The mean value theorem states that if $$f$$ is a continuous function on $$[a,{\text{ }}b]$$ and differentiable on $$]a,{\text{ }}b[$$ then $$f'(c) = \frac{{f(b) – f(a)}}{{b – a}}$$ for some $$c \in ]a,{\text{ }}b[$$.

(i)     Find the two possible values of $$c$$ for the function defined by $$f(x) = {x^3} + 3{x^2} – 2$$ on the interval $$[ – 3,{\text{ }}1]$$.

(ii)     Illustrate this result graphically.

[7]
a.

(i)     The function $$f$$ is continuous on $$[a,{\text{ }}b]$$, differentiable on $$]a,{\text{ }}b[$$ and $$f'(x) = 0$$ for all $$x \in ]a,{\text{ }}b[$$. Show that $$f(x)$$ is constant on $$[a,{\text{ }}b]$$.
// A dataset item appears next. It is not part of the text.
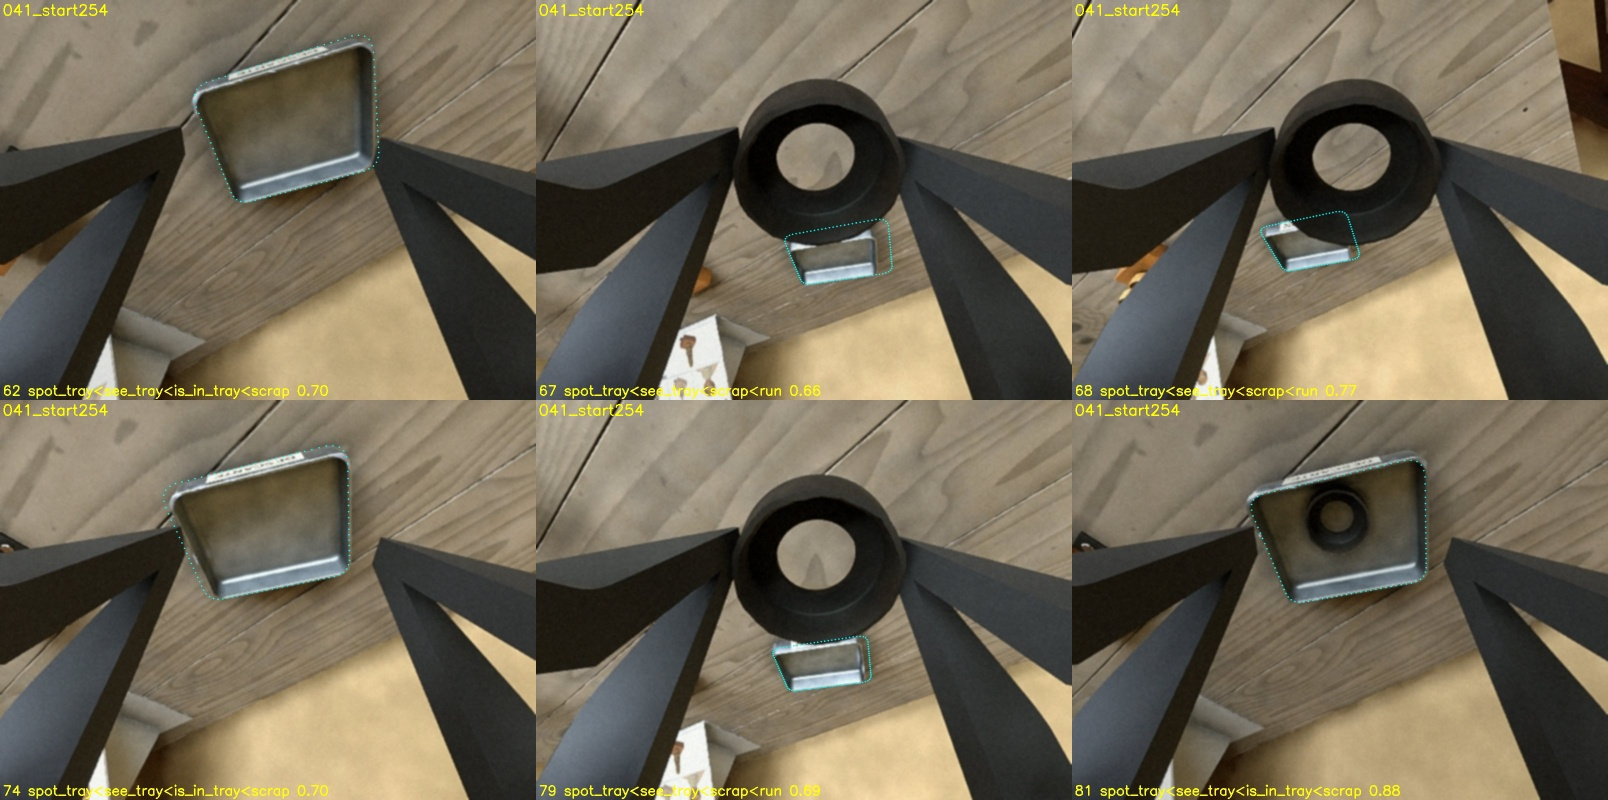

(ii)     Hence, prove that for $$x \in [0,{\text{ }}1],{\text{ }}2\arccos x + \arccos (1 – 2{x^2}) = \pi$$.

[9]
b.

Markscheme

(i)     $$f'(x) = 3{x^2} + 6x$$     A1

gradient of chord $$= 1$$     A1

$$3{c^2} + 6c = 1$$

$$c = \frac{{ – 3 \pm 2\sqrt 3 }}{3}{\text{ }}( = – 2.15,{\text{ }}0.155)$$     A1A1

Note:     Accept any answers that round to the correct 2sf answers $$( – 2.2,{\text{ }}0.15)$$.

(ii)

award A1 for correct shape and clear indication of correct domain, A1 for chord (from $$x = – 3$$ to $$x = 1$$) and A1 for two tangents drawn at their values of $$c$$     A1A1A1

[7 marks]

a.

(i)     METHOD 1

(if a theorem is true for the interval $$[a,{\text{ }}b]$$, it is also true for any interval $$[{x_1},{\text{ }}{x_2}]$$ which belongs to $$[a,{\text{ }}b]$$)

suppose $${x_1},{\text{ }}{x_2} \in [a,{\text{ }}b]$$     M1

by the $$MVT$$, there exists $$c$$ such that $$f'(c) = \frac{{f({x_2}) – f({x_1})}}{{{x_2} – {x_1}}} = 0$$     M1A1

hence $$f({x_1}) = f({x_2})$$     R1

as $${x_1},{\text{ }}{x_2}$$ are arbitrarily chosen, $$f(x)$$ is constant on $$[a,{\text{ }}b]$$

Note:     If the above is expressed in terms of $$a$$ and $$b$$ award M0M1A0R0.

METHOD 2

(if a theorem is true for the interval $$[a,{\text{ }}b]$$, it is also true for any interval $$[{x_1},{\text{ }}{x_2}]$$ which belongs to $$[a,{\text{ }}b]$$)

suppose $$x \in [a,{\text{ }}b]$$     M1

by the $$MVT$$, there exists $$c$$ such that $$f'(c) = \frac{{f(x) – f(a)}}{{x – a}} = 0$$     M1A1

hence $$f(x) = f(a) =$$ constant     R1

(ii)     attempt to differentiate $$(x) = 2\arccos x + \arccos (1 – 2{x^2})$$     M1

$$– 2\frac{1}{{\sqrt {1 – {x^2}} }} – \frac{{ – 4x}}{{\sqrt {1 – {{(1 – 2{x^2})}^2}} }}$$     A1A1

$$= – 2\frac{1}{{\sqrt {1 – {x^2}} }} + \frac{{4x}}{{\sqrt {4{x^2} – 4{x^4}} }} = 0$$     A1

Note:     Only award A1 for $$0$$ if a correct attempt to simplify the denominator is also seen.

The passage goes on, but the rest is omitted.